プロの住宅レシピ 広く見せる工夫が詰まった、家族が集うキッチンダイニング
杉田 陽子・吉田 慎二
キッチンダイニングスペースが中心の、家族4人のための平屋住宅。
玄関を抜けるとすぐに、この住宅のメインであるキッチンダイニングが姿を現します。コンパクトな住宅ながら、いかに空間を広く、心地よく見せるかにこだわり設計。
まずは天井高さです。他の部屋が2.2から2.4メートルと一般的な高さに比べて、このスペースは3.5メートルの高さがあります。

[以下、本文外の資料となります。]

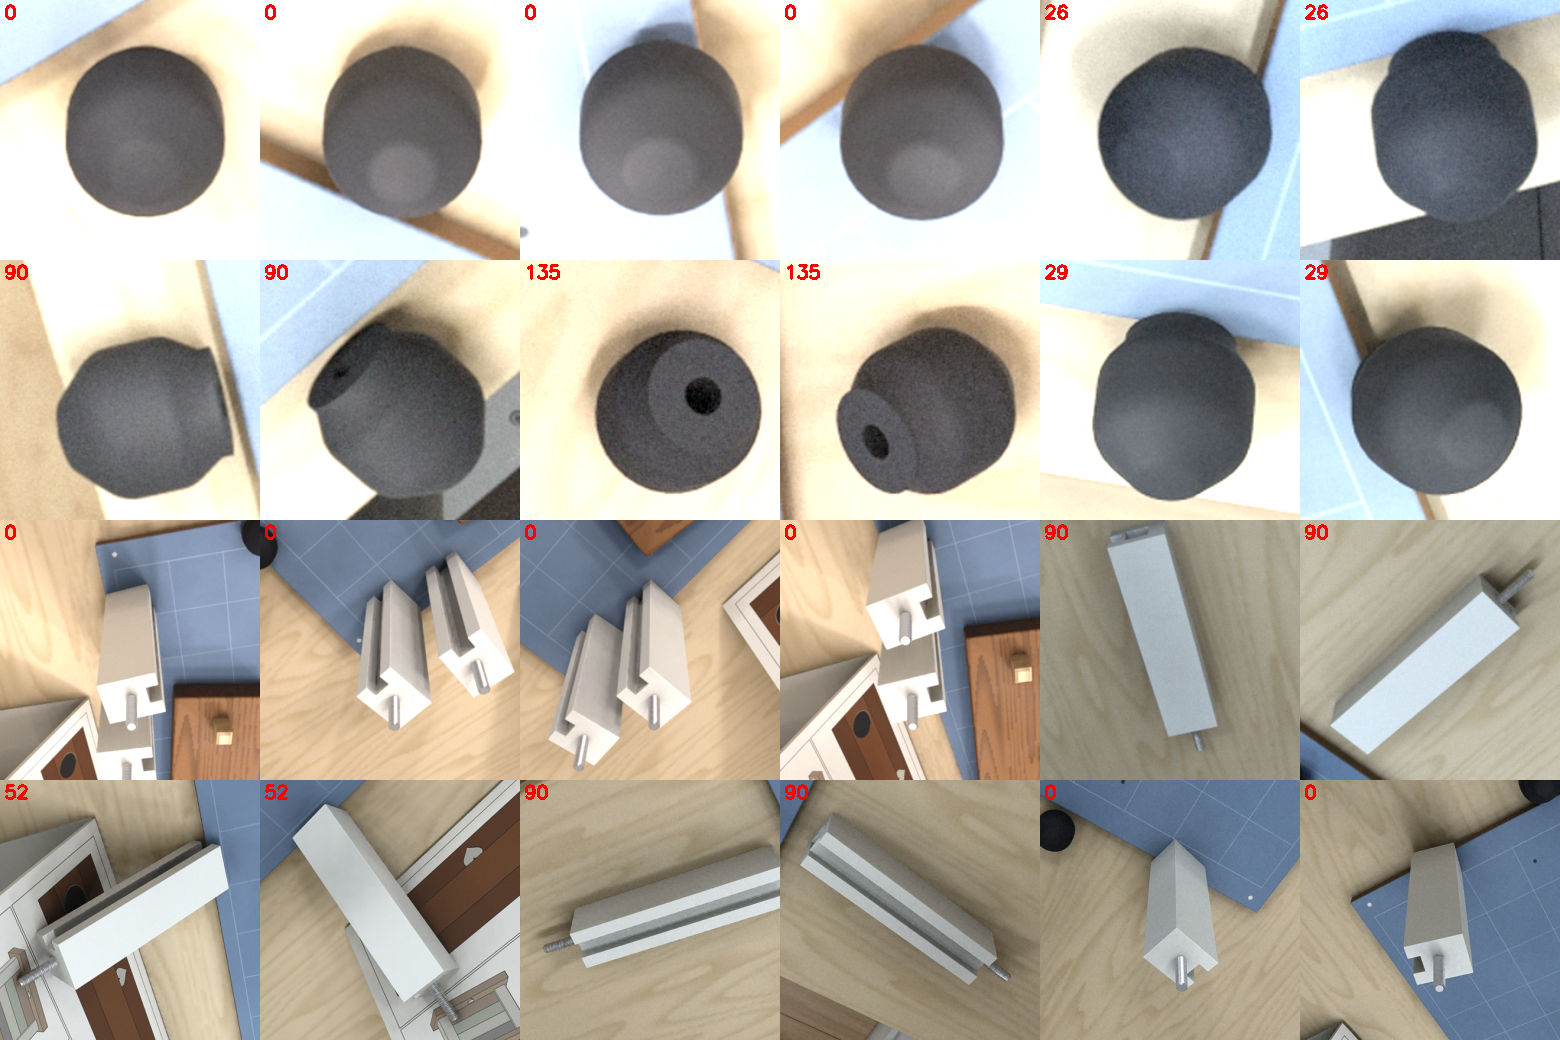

つぎに、特徴的な部屋の形です。窓に向かって広がるメガフォン型の形にすることで、窓の先の景色に向かって空間が広がるような視覚効果が生まれます。通常、壁はまっすぐ直角に伸びますが、こちらの住宅の壁は勾配がついています。勾配を付けることでより空間が上にも広がるような視覚効果を与えます。4.5メートルある大きなキッチンも部屋の形と同じメガフォン型にし、空間の中心に配置することで、奥行きの広がりを強調しています。
そして、部屋の両サイドには棚や家具などは置かず、全て壁面収納に収納し、壁のラインはまっすぐ保つことで、常に広く綺麗に整った印象を与えます。
キッチンと一体の大きなダイニングテーブルは、家族が思い思いに食事をしたり、パソコン作業をしたり、読書をしたりと同時に多様なことができる第二のリビングのような居場所となっています。